Jill Nes, the chief executive of BMF Asset Management and BMF International Asset Management, concurs that her family office clients are increasingly looking globally.

“We certainly prefer overseas equities to local equities by a ratio of at least two to one,’’ Ms Nes says. “Those global equities would be direct shares; for example, we might take investments in Google, and Nestle and Samsung.

“In addition to that would be overseas funds. Those managed funds would be mainly equity based and they would complement the existing direct international holdings. Cash would be kept locally.”

She says the investment portfolio is overweight in fast-growing tech and health care stocks.
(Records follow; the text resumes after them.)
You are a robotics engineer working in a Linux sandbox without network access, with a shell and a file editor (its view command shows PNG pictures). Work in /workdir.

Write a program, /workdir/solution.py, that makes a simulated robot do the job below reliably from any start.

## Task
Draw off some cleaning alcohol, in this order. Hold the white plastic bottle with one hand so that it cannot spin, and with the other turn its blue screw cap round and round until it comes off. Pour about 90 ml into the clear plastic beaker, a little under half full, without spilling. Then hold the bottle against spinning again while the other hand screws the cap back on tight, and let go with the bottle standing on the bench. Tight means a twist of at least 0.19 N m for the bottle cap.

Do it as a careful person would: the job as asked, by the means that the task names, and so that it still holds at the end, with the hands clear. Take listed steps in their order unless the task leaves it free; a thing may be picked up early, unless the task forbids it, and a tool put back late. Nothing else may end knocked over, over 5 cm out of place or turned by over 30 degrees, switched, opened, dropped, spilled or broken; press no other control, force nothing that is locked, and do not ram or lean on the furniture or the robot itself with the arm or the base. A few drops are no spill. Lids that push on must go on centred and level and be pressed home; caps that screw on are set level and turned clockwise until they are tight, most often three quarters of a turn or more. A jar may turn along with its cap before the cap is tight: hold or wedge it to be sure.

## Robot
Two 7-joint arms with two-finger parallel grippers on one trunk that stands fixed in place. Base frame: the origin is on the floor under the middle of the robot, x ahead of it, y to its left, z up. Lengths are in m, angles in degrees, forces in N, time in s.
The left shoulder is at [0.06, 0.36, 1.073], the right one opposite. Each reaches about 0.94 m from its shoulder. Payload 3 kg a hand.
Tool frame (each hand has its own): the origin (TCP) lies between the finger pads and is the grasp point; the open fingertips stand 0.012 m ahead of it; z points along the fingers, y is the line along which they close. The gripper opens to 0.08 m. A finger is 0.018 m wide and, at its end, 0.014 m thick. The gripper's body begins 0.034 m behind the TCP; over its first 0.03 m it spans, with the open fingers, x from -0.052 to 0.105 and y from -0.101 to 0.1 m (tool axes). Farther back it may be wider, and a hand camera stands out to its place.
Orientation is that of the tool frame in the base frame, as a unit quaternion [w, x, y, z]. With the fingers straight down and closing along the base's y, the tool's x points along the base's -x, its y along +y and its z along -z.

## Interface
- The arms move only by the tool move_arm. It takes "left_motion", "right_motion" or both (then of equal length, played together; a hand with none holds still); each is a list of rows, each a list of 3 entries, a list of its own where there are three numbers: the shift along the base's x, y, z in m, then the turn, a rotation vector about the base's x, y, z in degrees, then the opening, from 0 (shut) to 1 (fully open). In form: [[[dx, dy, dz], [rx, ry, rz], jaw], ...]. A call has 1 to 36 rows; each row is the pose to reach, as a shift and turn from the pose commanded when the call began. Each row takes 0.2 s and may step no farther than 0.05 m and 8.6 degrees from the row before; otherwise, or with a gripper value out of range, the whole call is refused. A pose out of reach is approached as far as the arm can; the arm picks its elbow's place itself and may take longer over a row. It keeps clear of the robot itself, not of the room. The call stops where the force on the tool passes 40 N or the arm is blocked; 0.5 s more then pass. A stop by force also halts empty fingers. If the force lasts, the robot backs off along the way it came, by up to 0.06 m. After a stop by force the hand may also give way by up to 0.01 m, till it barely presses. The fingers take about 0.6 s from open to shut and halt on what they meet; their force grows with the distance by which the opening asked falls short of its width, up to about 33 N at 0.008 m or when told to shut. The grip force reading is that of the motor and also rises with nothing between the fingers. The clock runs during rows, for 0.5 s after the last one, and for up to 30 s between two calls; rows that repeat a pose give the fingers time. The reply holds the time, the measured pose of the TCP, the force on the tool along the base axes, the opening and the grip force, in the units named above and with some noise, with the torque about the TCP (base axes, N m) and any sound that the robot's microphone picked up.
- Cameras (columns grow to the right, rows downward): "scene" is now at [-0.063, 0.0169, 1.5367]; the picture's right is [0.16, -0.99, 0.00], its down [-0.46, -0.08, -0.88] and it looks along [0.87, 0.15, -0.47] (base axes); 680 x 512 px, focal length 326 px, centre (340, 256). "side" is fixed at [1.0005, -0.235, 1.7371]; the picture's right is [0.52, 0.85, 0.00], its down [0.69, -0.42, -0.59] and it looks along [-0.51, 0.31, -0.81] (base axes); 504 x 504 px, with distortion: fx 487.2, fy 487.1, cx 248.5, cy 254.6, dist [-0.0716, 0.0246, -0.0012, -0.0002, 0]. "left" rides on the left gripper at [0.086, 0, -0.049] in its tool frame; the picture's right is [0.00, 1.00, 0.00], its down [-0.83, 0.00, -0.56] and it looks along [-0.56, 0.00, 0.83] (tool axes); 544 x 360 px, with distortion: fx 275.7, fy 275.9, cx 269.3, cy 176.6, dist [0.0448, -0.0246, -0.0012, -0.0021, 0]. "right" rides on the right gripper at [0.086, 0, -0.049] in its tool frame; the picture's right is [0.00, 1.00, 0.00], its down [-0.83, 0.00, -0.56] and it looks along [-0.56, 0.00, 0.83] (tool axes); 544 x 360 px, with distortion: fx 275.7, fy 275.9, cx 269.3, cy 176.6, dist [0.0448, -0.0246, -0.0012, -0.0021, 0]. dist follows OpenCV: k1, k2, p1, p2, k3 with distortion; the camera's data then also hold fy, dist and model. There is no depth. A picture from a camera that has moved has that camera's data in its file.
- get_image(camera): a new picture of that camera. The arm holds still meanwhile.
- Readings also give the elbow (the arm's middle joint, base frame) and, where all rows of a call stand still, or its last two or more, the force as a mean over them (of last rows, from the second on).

The focus on global investments makes sense. “Australia is less than two per cent of the world’s markets, so what about the other 98 per cent? Australia is tiny and it’s almost an emerging market on its own because it is so linked to the commodities market and its currency is behaving like an emerging country as well,’’ Ms Nes says.

As if that’s not enough, an increasing number of family offices are looking to invest overseas because of the Australian dollar. “It’s particularly with the stronger Aussie dollar,’’ she says. “When the Aussie was $US1.10 we said this was unsustainable. And also, we have to look at the wage costs in Australia compared to overseas and the ridiculous penalty rates.”

Long-term horizon

Unlike other investors, family offices are in for the long term.

“We always are looking at a five-year view,’’ Ms Nes says. “We would have at least 10 meetings with clients on an annual basis. It’s very intense and very one-on-one, where we all take that five-year view. Ideally we are looking at getting a seven per cent per annum return on that five-year view, more than what we get from equities and what we get from cash.

“With family offices, we want our clients to be with is for 20 to 40 years. It’s about us getting to know the families, the different family dynamics, and building that trust relationship.”

And that, Ms Nes says, means also working with the younger generation coming into wealth, to make it sustainable.

“We are very much into protecting clients’ wealth. Very importantly, it is also about educating the next generation. So we are slowly educating the children about the importance of this wealth, how hard-earned it was, and how to manage it going forward, and having the children being part of that interactive process.”

That remains the greatest challenge facing family offices. Many of the most successful family businesses were set up by hard-edged entrepreneurs who may have never planned for their children to take over.

Creating overseas links and connections is insignificant compared to the challenge of generational transition.